MAIN PURPOSE OF JOB
To develop methods for and perform process analytics to support process development and stability of ImmTACs and other TCR based molecules. To conduct and design experimental investigations, with appropriate guidance from colleagues and managers, enabling the advancement of the Company pipeline, process, or technology capabilities.
- Carry out process analytics for manufacturing campaigns.
- Analytical development and qualification of methods for process analytics in the ImmTAC product development.

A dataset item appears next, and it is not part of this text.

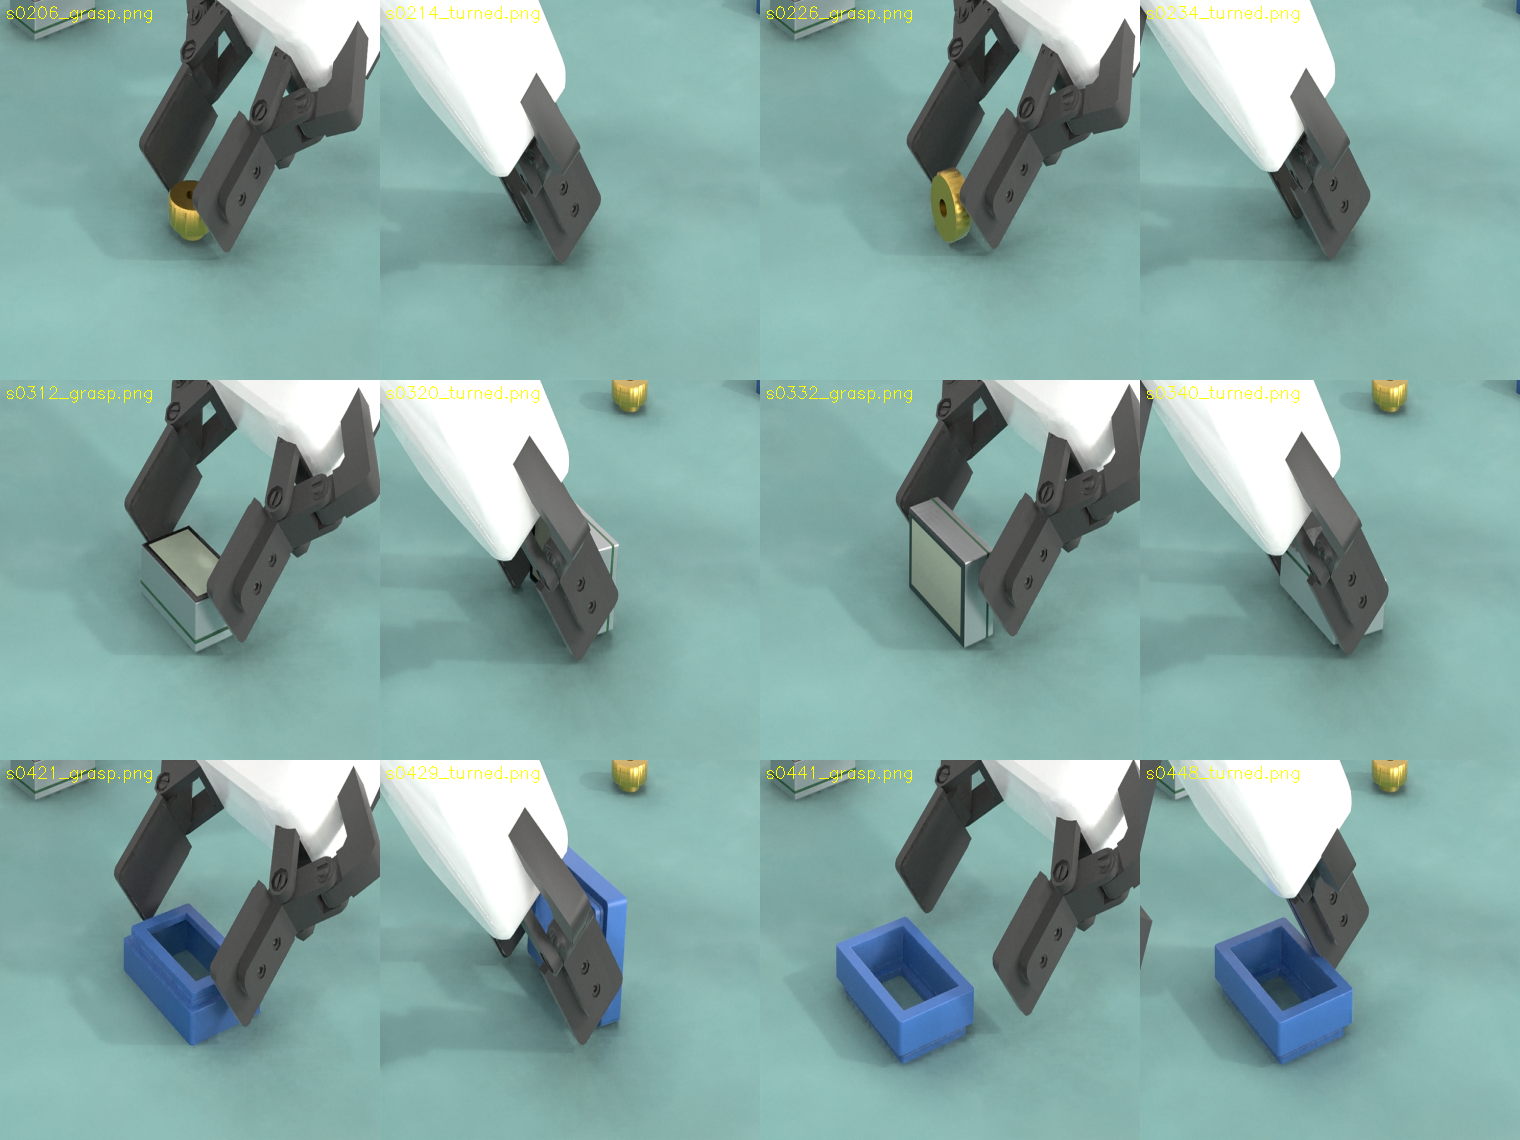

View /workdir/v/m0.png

- Methods include SDS PAGE, cIEF, CE-SDS, Host cell protein ELISA, Host cell DNA, Sterility testing, Endotoxin, ELISA, IEF, Western blotting.
- Perform testing to support stability of process intermediates and final drug product.
- Perform testing to support formulation studies.
- Stay up to date with industry and regulatory CMC requirements.
- Participation in laboratory maintenance.
- Priorities: working to agreed experimental priorities and deadlines; raising issues or concerns with managers or colleagues so that these can be addressed.
- Laboratory records: Ensuring that all records and data are up to date, on time and recorded to the correct standard, checking with a mentor or colleagues if unsure.
- Hands on expertise of SDS PAGE, ELISA assays and aseptic technique.
- A background in recombinant protein or antibody analytical development or QC, with 1 or more years’ experience gained in industry.
- BSc. in biochemistry, protein engineering, molecular biology or related discipline.
- Experience of capillary electrophoresis (CE SDS), gel based IEF, imaging capillary IEF (cIEF), Western blotting, HPLC.
- Some impurity testing experience (one or more of Host cell protein ELISA, Host cell DNA, Endotoxin, process residuals).
- Knowledge of GMP.
- Experience of lab organisation/maintenance.
- Proactive in ensuring high quality of their work and seeking additional responsibilities to help meeting the goals of the team.